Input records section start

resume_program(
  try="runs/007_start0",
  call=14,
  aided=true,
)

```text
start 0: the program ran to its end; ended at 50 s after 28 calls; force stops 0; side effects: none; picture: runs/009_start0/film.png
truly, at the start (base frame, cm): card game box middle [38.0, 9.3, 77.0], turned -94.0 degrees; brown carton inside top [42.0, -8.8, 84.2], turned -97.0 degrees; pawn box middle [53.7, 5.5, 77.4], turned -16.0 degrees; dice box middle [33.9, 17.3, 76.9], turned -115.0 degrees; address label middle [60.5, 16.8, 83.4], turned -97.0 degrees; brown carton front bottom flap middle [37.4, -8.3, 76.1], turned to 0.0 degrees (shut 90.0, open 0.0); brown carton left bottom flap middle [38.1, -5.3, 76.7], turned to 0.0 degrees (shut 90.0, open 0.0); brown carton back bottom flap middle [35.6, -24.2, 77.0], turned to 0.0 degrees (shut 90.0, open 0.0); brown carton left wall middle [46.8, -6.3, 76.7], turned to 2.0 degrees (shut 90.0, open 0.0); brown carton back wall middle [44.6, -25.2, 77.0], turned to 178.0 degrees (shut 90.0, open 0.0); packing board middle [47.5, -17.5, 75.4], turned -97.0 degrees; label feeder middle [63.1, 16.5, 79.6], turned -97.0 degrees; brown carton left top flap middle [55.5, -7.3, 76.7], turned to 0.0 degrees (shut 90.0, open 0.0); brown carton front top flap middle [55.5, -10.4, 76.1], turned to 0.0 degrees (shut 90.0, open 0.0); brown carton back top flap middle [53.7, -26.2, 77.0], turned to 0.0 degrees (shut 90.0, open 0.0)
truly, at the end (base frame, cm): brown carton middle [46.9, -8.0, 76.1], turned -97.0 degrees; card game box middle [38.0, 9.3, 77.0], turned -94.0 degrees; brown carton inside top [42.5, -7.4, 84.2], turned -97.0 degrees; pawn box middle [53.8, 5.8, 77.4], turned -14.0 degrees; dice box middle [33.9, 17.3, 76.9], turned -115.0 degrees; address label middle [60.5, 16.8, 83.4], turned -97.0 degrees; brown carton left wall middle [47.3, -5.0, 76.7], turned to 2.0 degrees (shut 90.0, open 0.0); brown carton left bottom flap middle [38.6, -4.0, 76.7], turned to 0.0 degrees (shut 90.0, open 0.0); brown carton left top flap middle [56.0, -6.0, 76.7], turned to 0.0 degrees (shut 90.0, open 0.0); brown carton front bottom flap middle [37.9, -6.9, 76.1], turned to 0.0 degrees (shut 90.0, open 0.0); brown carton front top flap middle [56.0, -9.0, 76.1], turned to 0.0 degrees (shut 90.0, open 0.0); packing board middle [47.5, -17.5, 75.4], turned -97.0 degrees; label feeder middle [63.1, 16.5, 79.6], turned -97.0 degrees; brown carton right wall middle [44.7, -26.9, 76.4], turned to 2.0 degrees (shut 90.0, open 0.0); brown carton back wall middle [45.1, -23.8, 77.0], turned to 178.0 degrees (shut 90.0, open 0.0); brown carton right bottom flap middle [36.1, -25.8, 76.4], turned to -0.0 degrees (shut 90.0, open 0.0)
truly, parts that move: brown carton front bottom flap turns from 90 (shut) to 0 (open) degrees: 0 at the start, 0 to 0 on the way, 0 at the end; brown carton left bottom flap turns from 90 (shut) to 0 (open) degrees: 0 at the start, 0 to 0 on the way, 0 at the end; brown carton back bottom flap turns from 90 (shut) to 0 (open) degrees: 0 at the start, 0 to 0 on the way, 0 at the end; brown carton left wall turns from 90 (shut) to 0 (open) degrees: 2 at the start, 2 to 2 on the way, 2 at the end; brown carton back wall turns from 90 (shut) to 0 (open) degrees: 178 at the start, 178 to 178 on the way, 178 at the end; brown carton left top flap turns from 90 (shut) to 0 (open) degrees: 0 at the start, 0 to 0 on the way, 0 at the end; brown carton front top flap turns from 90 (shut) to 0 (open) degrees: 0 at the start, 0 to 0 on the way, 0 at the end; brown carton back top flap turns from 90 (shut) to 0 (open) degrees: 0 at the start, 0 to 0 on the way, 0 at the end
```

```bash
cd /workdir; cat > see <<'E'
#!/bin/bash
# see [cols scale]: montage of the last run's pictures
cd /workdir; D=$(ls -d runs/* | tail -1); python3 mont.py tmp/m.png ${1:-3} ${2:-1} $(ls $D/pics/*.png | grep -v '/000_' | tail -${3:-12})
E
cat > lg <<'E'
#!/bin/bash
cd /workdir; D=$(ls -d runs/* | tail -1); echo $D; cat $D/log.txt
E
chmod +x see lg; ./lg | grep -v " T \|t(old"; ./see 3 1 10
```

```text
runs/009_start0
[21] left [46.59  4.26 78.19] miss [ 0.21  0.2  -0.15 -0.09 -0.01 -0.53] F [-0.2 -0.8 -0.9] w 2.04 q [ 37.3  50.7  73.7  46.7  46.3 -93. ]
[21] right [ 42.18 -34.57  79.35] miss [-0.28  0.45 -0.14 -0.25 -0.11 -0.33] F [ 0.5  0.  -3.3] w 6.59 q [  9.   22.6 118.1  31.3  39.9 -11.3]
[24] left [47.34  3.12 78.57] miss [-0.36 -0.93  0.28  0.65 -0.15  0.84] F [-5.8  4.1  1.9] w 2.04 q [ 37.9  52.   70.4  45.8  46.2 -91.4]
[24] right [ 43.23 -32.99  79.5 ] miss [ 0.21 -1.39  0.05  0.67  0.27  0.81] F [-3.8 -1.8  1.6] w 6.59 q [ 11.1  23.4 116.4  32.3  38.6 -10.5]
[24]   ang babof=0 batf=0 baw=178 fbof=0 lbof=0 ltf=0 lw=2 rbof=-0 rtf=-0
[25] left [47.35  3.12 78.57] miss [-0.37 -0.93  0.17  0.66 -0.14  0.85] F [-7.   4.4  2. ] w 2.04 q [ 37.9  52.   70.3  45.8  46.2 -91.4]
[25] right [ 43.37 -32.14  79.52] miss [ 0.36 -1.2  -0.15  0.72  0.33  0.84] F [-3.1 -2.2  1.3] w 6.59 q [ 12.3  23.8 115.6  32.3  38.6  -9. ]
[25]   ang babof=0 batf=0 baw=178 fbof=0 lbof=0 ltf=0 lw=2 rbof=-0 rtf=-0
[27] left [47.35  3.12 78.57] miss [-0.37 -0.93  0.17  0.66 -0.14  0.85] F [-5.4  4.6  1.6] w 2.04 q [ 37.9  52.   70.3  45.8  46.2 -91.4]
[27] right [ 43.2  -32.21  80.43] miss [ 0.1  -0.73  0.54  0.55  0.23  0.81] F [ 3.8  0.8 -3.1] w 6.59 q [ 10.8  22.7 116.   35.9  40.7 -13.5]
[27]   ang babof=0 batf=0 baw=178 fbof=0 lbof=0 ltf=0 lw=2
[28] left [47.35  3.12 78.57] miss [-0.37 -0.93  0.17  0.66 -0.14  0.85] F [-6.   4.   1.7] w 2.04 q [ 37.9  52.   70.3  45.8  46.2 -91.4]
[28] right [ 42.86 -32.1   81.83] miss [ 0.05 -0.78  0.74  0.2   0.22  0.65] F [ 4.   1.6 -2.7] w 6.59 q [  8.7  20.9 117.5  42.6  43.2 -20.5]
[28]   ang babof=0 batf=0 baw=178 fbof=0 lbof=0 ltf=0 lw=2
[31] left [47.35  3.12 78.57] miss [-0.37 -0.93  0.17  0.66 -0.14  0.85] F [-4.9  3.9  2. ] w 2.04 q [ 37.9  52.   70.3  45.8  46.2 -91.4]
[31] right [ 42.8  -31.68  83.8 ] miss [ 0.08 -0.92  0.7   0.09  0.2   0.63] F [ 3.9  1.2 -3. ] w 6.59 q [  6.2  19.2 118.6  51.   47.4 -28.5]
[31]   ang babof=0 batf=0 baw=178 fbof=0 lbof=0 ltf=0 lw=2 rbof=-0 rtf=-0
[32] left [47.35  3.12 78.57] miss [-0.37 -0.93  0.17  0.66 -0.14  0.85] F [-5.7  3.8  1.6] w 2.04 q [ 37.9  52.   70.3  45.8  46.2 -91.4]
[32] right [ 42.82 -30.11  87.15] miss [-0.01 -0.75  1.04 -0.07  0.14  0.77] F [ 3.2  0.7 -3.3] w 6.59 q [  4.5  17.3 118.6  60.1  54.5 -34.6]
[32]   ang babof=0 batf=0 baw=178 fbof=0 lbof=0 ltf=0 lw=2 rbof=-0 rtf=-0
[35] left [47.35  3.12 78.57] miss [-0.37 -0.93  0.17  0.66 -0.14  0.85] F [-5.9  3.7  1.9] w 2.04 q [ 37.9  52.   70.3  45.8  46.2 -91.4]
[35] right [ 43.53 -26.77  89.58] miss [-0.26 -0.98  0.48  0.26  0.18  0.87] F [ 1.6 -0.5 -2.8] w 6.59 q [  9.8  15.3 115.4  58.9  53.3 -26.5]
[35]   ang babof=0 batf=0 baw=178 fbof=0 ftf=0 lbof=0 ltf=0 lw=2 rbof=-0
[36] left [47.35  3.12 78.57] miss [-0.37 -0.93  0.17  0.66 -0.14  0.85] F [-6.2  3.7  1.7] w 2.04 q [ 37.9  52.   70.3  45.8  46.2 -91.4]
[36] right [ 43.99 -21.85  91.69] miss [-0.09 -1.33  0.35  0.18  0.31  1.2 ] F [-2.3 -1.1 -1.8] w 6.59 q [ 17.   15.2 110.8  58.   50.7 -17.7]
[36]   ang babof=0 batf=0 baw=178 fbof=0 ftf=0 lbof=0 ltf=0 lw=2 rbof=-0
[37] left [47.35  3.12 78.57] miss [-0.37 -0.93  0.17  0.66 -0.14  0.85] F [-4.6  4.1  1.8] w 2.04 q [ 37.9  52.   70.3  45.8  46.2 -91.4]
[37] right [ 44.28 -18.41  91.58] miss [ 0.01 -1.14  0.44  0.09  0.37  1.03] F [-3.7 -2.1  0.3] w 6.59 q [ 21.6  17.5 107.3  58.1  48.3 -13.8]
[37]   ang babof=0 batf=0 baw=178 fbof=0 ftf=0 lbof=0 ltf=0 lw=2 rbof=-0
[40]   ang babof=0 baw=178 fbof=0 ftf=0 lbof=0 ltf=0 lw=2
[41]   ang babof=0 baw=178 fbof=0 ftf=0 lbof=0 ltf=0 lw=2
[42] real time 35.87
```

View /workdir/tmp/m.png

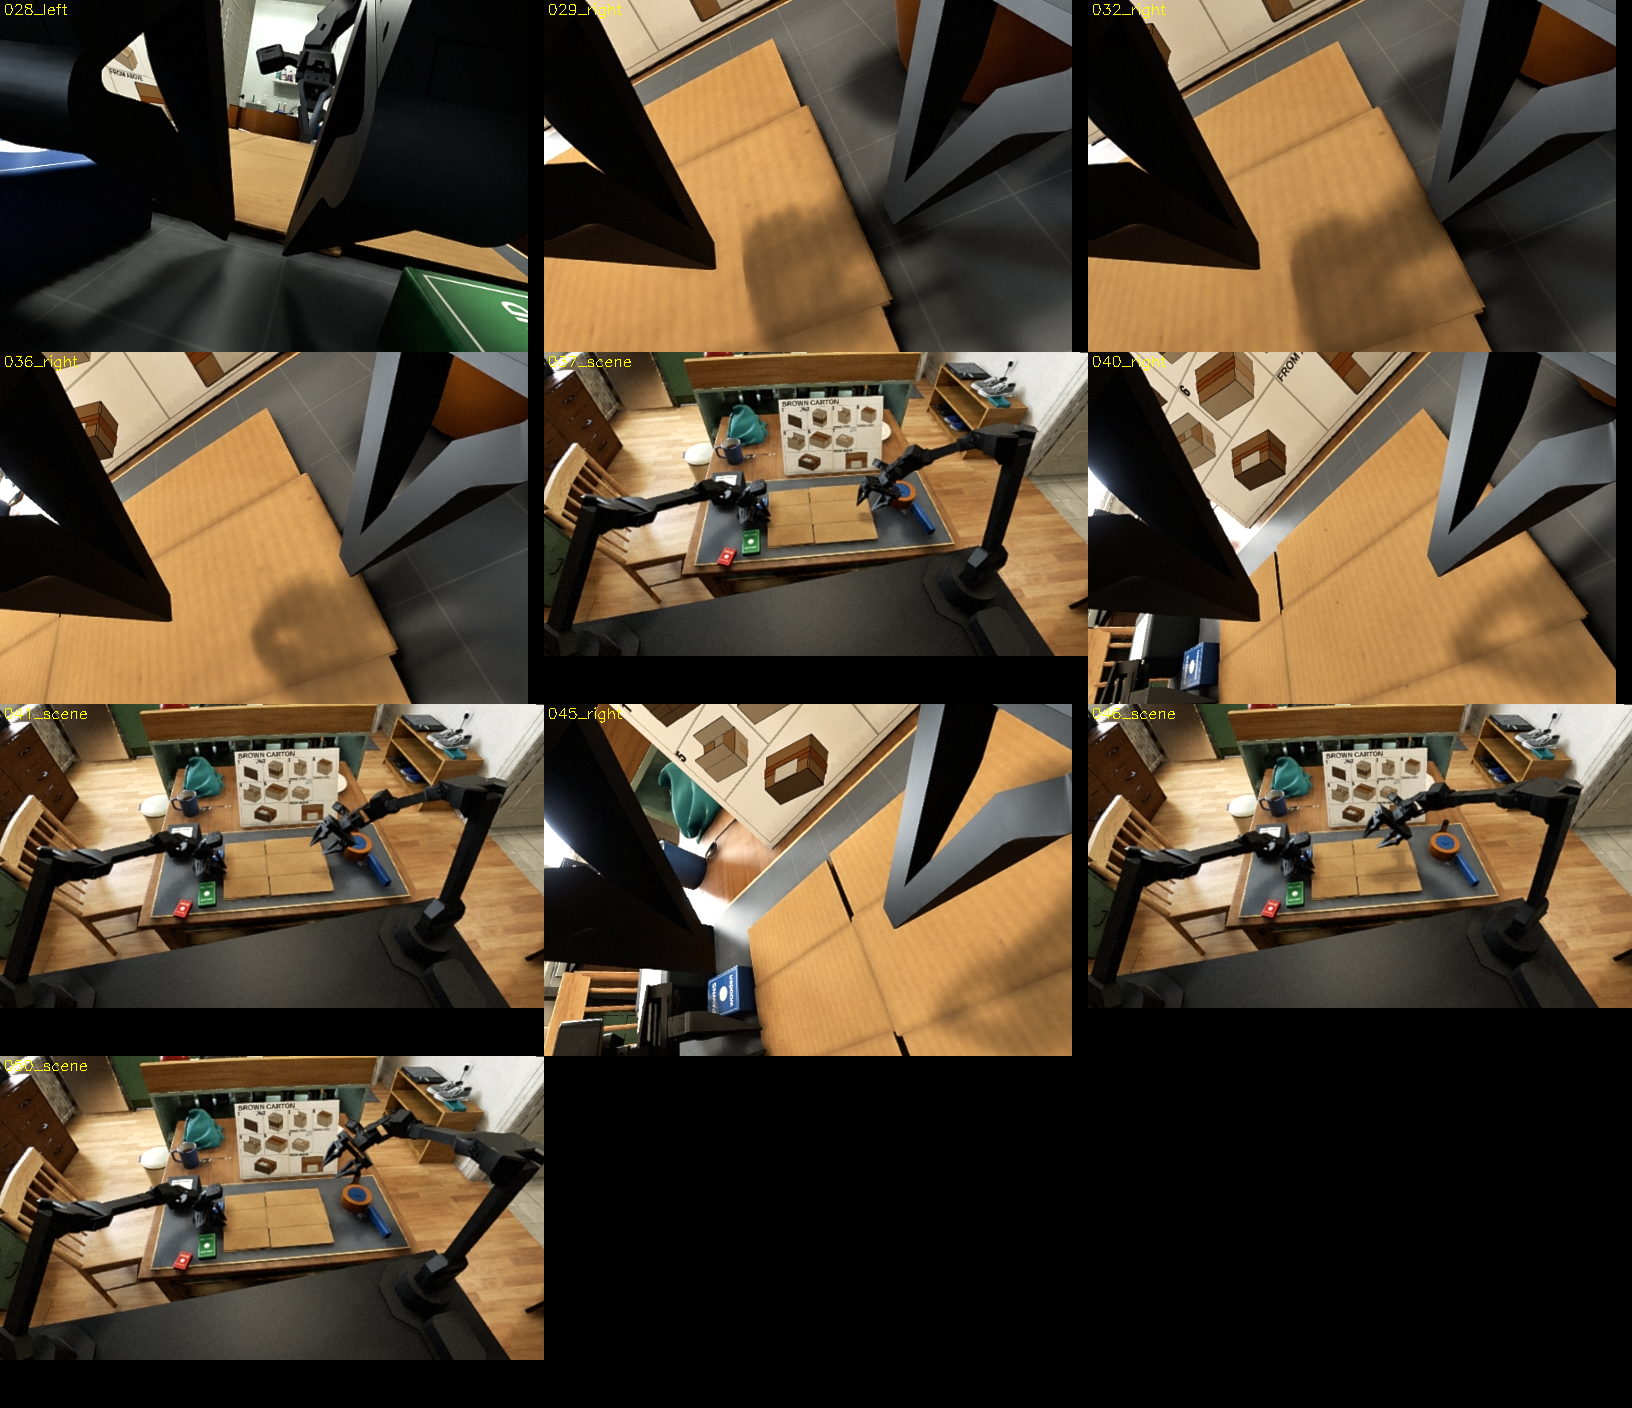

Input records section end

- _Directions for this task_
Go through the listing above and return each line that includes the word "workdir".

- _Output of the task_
cd /workdir; cat > see <<'E'
cd /workdir; D=$(ls -d runs/* | tail -1); python3 mont.py tmp/m.png ${1:-3} ${2:-1} $(ls $D/pics/*.png | grep -v '/000_' | tail -${3:-12})
cd /workdir; D=$(ls -d runs/* | tail -1); echo $D; cat $D/log.txt
View /workdir/tmp/m.png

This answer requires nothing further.